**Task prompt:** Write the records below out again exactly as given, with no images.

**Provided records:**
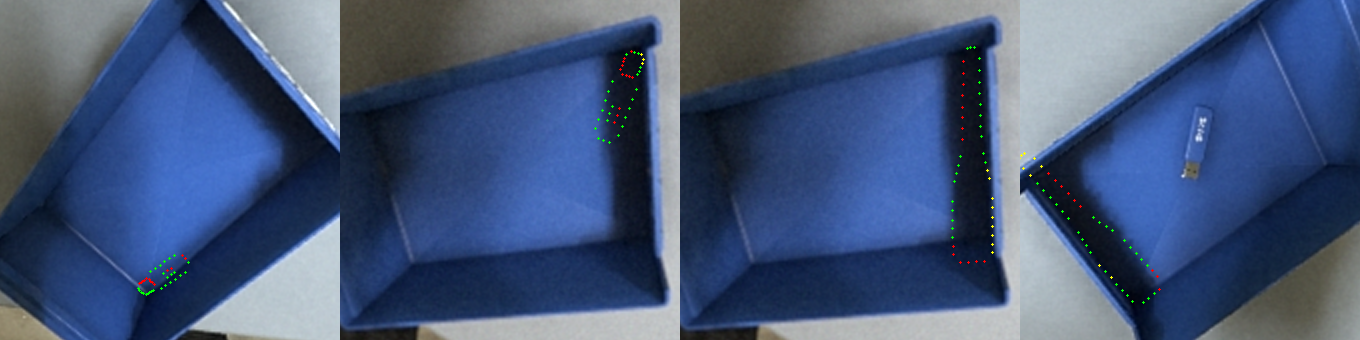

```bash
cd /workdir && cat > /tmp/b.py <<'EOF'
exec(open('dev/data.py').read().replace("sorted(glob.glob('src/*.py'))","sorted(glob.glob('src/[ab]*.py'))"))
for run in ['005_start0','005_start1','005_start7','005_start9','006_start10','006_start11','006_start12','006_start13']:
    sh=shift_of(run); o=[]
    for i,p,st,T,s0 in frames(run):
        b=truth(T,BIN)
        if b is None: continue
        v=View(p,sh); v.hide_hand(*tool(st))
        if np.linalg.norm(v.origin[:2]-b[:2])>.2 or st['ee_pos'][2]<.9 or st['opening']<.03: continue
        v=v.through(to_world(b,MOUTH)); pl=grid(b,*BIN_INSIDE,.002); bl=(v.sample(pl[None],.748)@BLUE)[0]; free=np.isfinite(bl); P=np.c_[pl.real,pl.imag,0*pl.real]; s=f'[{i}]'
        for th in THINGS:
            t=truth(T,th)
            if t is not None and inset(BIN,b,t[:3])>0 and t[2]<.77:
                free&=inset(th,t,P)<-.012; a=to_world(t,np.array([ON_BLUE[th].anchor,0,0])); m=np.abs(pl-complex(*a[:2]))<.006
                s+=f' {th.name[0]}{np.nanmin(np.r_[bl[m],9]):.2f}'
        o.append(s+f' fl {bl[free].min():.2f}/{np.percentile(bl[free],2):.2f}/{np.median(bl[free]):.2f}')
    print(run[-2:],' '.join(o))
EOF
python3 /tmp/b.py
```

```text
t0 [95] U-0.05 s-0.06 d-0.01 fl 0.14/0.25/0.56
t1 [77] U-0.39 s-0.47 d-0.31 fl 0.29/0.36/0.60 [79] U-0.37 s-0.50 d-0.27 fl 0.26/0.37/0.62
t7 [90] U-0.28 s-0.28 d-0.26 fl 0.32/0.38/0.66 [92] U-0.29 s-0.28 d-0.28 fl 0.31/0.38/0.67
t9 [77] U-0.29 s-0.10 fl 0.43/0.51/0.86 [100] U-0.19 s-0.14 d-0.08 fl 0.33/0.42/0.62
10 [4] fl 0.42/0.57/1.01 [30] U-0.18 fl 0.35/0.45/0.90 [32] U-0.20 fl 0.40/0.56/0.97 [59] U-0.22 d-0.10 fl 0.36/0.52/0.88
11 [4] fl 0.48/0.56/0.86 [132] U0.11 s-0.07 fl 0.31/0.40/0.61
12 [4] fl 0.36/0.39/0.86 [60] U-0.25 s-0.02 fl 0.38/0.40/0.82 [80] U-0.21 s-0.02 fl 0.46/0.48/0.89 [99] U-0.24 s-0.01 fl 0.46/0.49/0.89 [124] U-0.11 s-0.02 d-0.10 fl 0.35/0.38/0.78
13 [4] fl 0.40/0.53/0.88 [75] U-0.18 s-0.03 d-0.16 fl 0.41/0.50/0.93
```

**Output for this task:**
```bash
cd /workdir && cat > /tmp/b.py <<'EOF'
exec(open('dev/data.py').read().replace("sorted(glob.glob('src/*.py'))","sorted(glob.glob('src/[ab]*.py'))"))
for run in ['005_start0','005_start1','005_start7','005_start9','006_start10','006_start11','006_start12','006_start13']:
    sh=shift_of(run); o=[]
    for i,p,st,T,s0 in frames(run):
        b=truth(T,BIN)
        if b is None: continue
        v=View(p,sh); v.hide_hand(*tool(st))
        if np.linalg.norm(v.origin[:2]-b[:2])>.2 or st['ee_pos'][2]<.9 or st['opening']<.03: continue
        v=v.through(to_world(b,MOUTH)); pl=grid(b,*BIN_INSIDE,.002); bl=(v.sample(pl[None],.748)@BLUE)[0]; free=np.isfinite(bl); P=np.c_[pl.real,pl.imag,0*pl.real]; s=f'[{i}]'
        for th in THINGS:
            t=truth(T,th)
            if t is not None and inset(BIN,b,t[:3])>0 and t[2]<.77:
                free&=inset(th,t,P)<-.012; a=to_world(t,np.array([ON_BLUE[th].anchor,0,0])); m=np.abs(pl-complex(*a[:2]))<.006
                s+=f' {th.name[0]}{np.nanmin(np.r_[bl[m],9]):.2f}'
        o.append(s+f' fl {bl[free].min():.2f}/{np.percentile(bl[free],2):.2f}/{np.median(bl[free]):.2f}')
    print(run[-2:],' '.join(o))
EOF
python3 /tmp/b.py
```

```text
t0 [95] U-0.05 s-0.06 d-0.01 fl 0.14/0.25/0.56
t1 [77] U-0.39 s-0.47 d-0.31 fl 0.29/0.36/0.60 [79] U-0.37 s-0.50 d-0.27 fl 0.26/0.37/0.62
t7 [90] U-0.28 s-0.28 d-0.26 fl 0.32/0.38/0.66 [92] U-0.29 s-0.28 d-0.28 fl 0.31/0.38/0.67
t9 [77] U-0.29 s-0.10 fl 0.43/0.51/0.86 [100] U-0.19 s-0.14 d-0.08 fl 0.33/0.42/0.62
10 [4] fl 0.42/0.57/1.01 [30] U-0.18 fl 0.35/0.45/0.90 [32] U-0.20 fl 0.40/0.56/0.97 [59] U-0.22 d-0.10 fl 0.36/0.52/0.88
11 [4] fl 0.48/0.56/0.86 [132] U0.11 s-0.07 fl 0.31/0.40/0.61
12 [4] fl 0.36/0.39/0.86 [60] U-0.25 s-0.02 fl 0.38/0.40/0.82 [80] U-0.21 s-0.02 fl 0.46/0.48/0.89 [99] U-0.24 s-0.01 fl 0.46/0.49/0.89 [124] U-0.11 s-0.02 d-0.10 fl 0.35/0.38/0.78
13 [4] fl 0.40/0.53/0.88 [75] U-0.18 s-0.03 d-0.16 fl 0.41/0.50/0.93
```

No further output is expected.